Electroassisted Assembly of Alkylphosphonic Acids Monolayers on Nitinol

Wednesday, October 14, 2015: 14:20
Remington B (Hyatt Regency)
S. Devillers, A. Vanhooland, T. Issakova, J. Delhalle (University of Namur - CES Laboratory), and Z. Mekhalif (University of Namur - CES Laboratory)
Nitinol alloys have been widely studied as biomaterials for medical implants since they have very interesting mechanical properties, such as shape memory effect and superelasticity as well as a relatively good biocompatibility 1. The biocompatibility of Nitinol implants obviously depends on their surface properties, their corrosion resistance but also on the release of Ni ions after implantation, this chemical element being known to be allergenic and toxic, though essential for the human body. This problematic being of crucial importance for Nitinol biomedical applications, numerous works have been published on the study of Ni release from Nitinol 2-4 and its corrosion resistance compared to other commonly used alloys 5-11. Among the numerous ways explored to tune Nitinol surface properties and improve its corrosion resistance, the formation of alkylphosphonic acids self-assembled monolayers (SAMs) is versatile and attractive approach.

SAMs are typically formed using a passive adsorption method by exposing the surface either to a surfactant solution or its vapors for relatively long periods of time. Recently, electroassisted adsorption of surfactant molecules started to be investigated.
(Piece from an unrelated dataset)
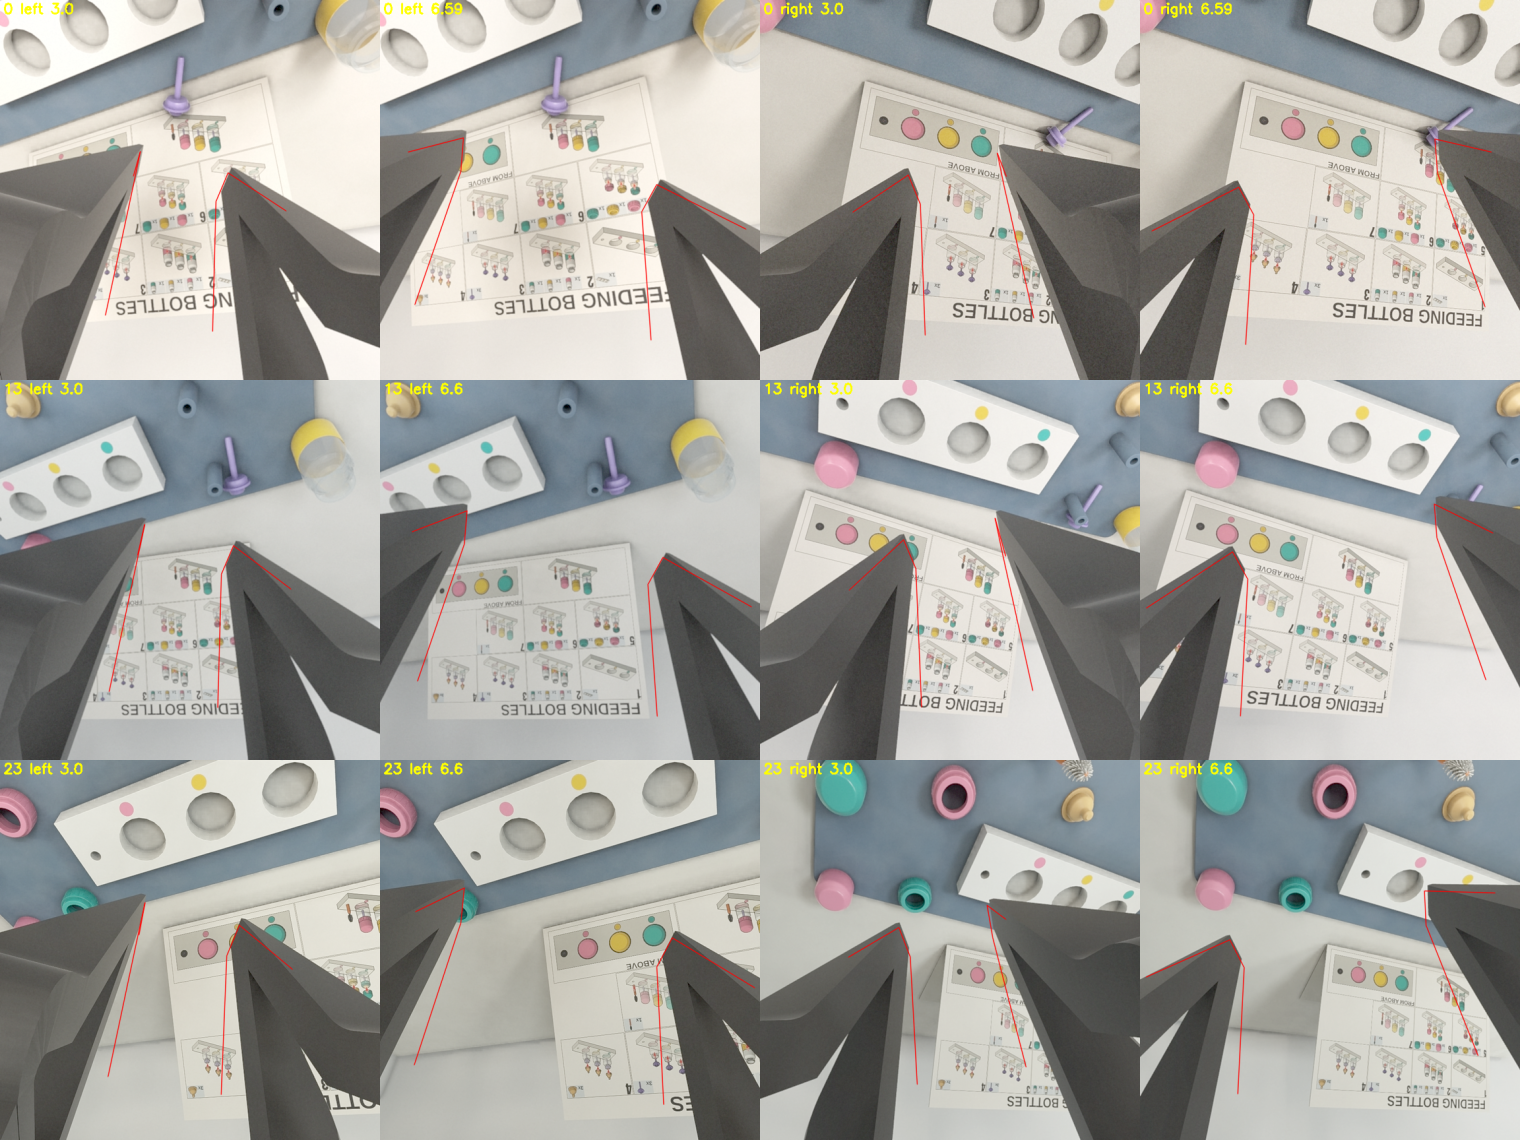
With this approach, high-quality organothiol SAMs have been generated in much shorter periods of time on gold 12-14 as well as on oxidizable metals and alloys such as nickel 15, carbon steel 16 and copper 17,18. More recently, Metoki et al. have investigated the electroassisted formation of organophosphonic SAMs on titanium alloy surfaces 19. They showed that this grafting method significantly reduces the time formation of the SAMs. This is attributed to the combined effects of oriented amphiphiles in the vicinity of the electrode, increased surface energy and underpotential oxide structure.

In the present work, we investigate and compare the passive (adsorption) and active (electroassisted) grafting of alkylphosphonic acids SAMs on mechanically polished Nitinol surfaces. The effects of the applied potential and modification time on the monolayers and their properties are assessed by X-ray photoelectron spectroscopy, polarization modulation infrared reflection absorption spectroscopy, contact angle measurements, cyclic voltammetry and polarization curves measurements. It is shown that electroassisted method leads to a strong increase of the grafting kinetics compared to the passive method while preserving a low Ni surface concentration which is a key parameter for biomedical applications of Nitinol. Increasing the applied potential appears to improve the quality of the obtained SAMs while time has little influence, especially for grafting at low potential values.